KINGSTON, R.I. — The University of Rhode Island College of Pharmacy students Matt Lippertshauser and Ethan Melillo recently took home the "Pepto Bowl" as part of the annual Student and Pharmacist Self-Care Championship, URI announced Tuesday.
The pair represented URI in the “Jeopardy!”-style academic competition at the annual New England Pharmacy Convention Sept. 23. Their victory marks the third time in nine years that URI has won the contest, reported College of Pharmacy Clinical Professor Kelly Orr, but it didn't come easy.
When Lippertshauser and Melillo decided to bet all of their 9,000 points on a Daily Double, Orr admitted, “It was very stressful for me."
The pair of URI students successfully doubled up, however, as the Daily Double itself turned out to be a lucky pick. The question: “What is the primary indication of ketotifen?” Answer: “Allergic conjunctivitis.” “In one of my summer rotations I did a PowerPoint project on that drug,” says Melillo of Portsmouth, R.I. “[So] I knew it right away.”
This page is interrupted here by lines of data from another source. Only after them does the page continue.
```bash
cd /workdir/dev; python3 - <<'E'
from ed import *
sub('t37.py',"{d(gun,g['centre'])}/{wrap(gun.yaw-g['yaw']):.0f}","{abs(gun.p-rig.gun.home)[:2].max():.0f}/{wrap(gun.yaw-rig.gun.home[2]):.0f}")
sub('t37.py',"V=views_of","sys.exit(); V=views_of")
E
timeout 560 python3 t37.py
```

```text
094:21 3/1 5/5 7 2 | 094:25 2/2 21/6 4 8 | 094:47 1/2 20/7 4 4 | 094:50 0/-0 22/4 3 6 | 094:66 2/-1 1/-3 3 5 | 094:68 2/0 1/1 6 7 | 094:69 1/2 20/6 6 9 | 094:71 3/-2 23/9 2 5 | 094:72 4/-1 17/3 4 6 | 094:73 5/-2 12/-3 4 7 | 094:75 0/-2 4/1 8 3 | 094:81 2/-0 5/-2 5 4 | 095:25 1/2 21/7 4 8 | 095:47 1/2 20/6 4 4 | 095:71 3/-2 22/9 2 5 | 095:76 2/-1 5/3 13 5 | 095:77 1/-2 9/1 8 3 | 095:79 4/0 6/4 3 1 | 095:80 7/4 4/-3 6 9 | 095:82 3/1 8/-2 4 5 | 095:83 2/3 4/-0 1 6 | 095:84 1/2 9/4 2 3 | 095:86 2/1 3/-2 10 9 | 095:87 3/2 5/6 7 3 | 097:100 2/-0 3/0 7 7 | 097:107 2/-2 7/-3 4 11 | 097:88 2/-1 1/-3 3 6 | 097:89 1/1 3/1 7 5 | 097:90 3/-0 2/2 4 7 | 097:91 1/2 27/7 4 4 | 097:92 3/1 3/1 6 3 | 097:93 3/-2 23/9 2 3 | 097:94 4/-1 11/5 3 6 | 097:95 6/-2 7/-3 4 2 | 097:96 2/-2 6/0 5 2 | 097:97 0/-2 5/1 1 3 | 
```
The strategy paid off, and the teammates were able to skip tricky questions, eliminating the risk of losing points. With a score of 20,000, they did not even wager on the final question. “We were able to relax at the end, so that was nice,” Lippertshauser said.
The classmates, who will graduate with doctorate of pharmacy degrees in May 2017, vanquished pharmacy schools from the University of Connecticut, MCPHS University/Worcester-Manchester and the University of St. Joseph in Connecticut. Four other schools were eliminated earlier in the day during the written exam portion of the competition.
“It’s a fun rivalry for the schools, and the pharmacists watching the competition get continuing education credits for it,” Orr said. “There’s no prize money, just bragging rights.”
The Pepto Bowl is so-named because the contest is endowed by Proctor and Gamble, maker of the over-the-counter stomach medication, Pepto-Bismol, but its official name is the Student and Pharmacist Self-Care Championship. The national Non-Prescription Medicines Academy and the National Alliance of State Pharmacy Associations compile the questions, which cover a broad array of products and uses, doses, side effects and adverse reactions.
Contestants have 20 seconds to respond to each question.
Clinical Associate Professor Ginger Lemay chose Lippertshauser and Melillo to represent URI because of their strength in self-care classes and their previous pharmacy experience. Currently, the students are on advanced rotations at Rhode Island Hospital and Steere House, a nursing and rehabilitative center in Providence. They had about two weeks to prepare, taking Orr’s advice to closely study “The Handbook of Non-Prescription Drugs,” a tome with more than 1,000 pages.
The students, neither of whom had participated in an academic competition like the Pepto Bowl before, had the support of College of Pharmacy classmates who formed a cheering section at the front of the room, complete with signs. In the end, the students’ knowledge — and nerve — carried the day. “Go big or go home,” is how Melillo summed it up.